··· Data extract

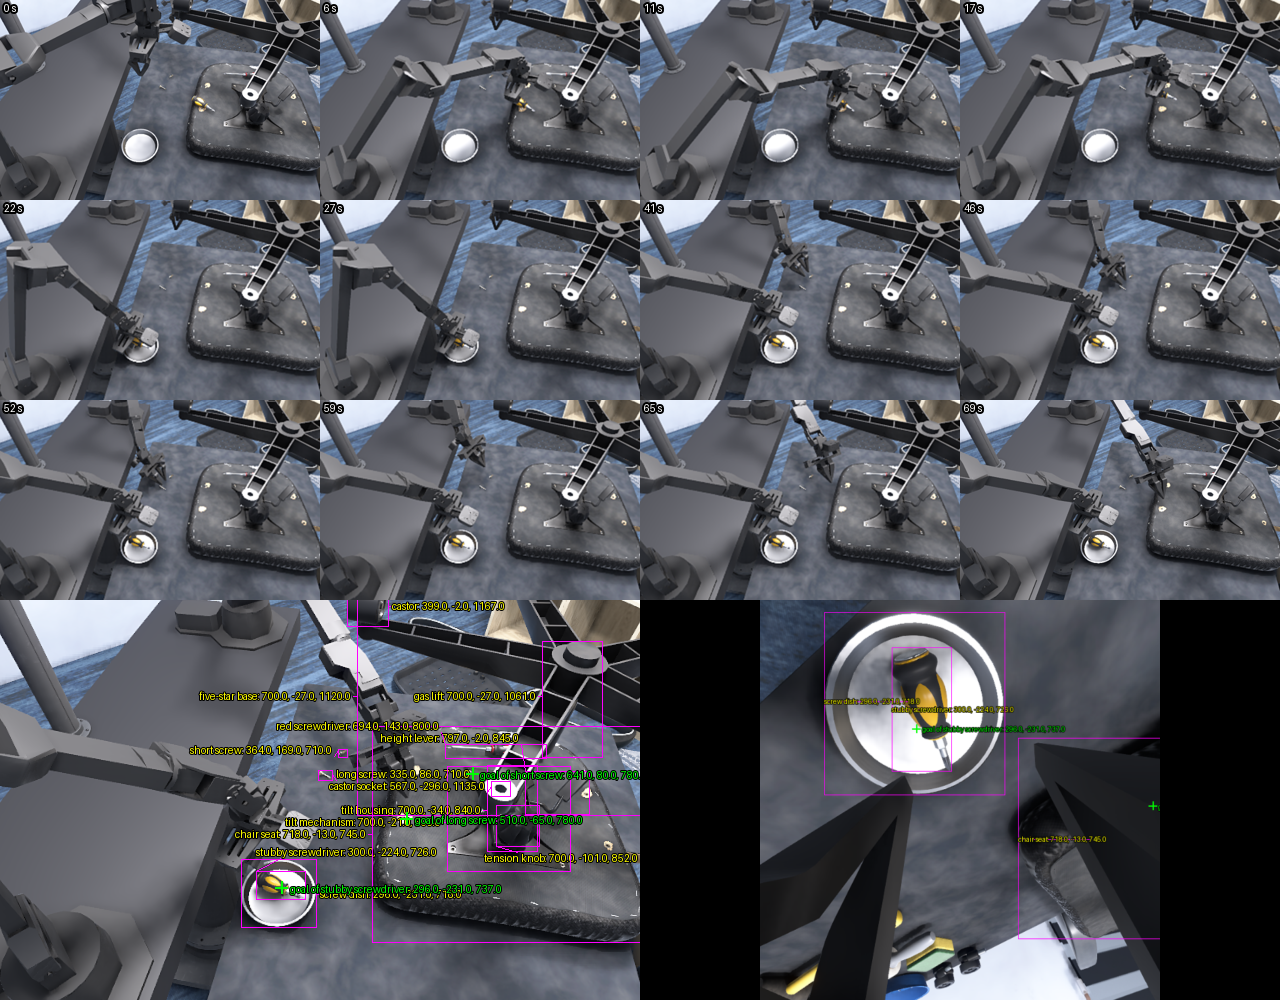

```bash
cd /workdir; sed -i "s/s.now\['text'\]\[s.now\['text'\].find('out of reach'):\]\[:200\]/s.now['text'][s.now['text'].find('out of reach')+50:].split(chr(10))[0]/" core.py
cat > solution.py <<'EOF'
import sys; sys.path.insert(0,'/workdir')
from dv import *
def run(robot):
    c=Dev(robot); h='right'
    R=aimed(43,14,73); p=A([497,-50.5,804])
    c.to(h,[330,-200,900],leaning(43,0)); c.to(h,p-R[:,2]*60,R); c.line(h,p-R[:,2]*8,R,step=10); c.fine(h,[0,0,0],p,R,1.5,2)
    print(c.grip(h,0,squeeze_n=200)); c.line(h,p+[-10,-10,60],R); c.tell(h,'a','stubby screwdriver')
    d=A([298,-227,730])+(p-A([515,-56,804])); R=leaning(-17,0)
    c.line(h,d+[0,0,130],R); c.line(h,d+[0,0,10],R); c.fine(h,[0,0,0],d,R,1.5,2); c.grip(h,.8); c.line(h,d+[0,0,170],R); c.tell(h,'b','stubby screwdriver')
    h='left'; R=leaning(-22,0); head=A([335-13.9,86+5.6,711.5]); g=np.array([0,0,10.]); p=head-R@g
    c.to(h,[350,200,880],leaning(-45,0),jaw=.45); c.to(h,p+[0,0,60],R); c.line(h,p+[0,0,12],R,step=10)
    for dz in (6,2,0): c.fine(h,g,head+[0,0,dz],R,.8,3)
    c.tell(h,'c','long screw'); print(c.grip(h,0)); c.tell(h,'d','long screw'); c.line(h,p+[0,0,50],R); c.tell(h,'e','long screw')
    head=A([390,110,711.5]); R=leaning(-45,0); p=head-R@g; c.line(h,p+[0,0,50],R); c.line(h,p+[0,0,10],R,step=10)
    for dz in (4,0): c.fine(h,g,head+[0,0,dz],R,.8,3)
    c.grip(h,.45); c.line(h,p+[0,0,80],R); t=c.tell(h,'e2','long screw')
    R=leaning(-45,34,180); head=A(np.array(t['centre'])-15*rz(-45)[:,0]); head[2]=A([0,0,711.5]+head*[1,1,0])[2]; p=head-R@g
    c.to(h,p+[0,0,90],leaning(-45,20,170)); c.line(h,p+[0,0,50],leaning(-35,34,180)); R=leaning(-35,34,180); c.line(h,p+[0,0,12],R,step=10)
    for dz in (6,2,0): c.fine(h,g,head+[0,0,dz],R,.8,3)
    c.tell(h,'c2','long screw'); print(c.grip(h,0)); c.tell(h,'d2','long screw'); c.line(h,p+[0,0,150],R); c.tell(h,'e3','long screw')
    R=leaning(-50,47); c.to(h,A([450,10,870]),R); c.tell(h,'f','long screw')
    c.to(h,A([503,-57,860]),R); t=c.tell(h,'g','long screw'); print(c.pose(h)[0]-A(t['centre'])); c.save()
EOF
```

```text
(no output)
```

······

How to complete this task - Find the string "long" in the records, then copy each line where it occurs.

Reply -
    c.tell(h,'c','long screw'); print(c.grip(h,0)); c.tell(h,'d','long screw'); c.line(h,p+[0,0,50],R); c.tell(h,'e','long screw')
    c.grip(h,.45); c.line(h,p+[0,0,80],R); t=c.tell(h,'e2','long screw')
    c.tell(h,'c2','long screw'); print(c.grip(h,0)); c.tell(h,'d2','long screw'); c.line(h,p+[0,0,150],R); c.tell(h,'e3','long screw')
    R=leaning(-50,47); c.to(h,A([450,10,870]),R); c.tell(h,'f','long screw')
    c.to(h,A([503,-57,860]),R); t=c.tell(h,'g','long screw'); print(c.pose(h)[0]-A(t['centre'])); c.save()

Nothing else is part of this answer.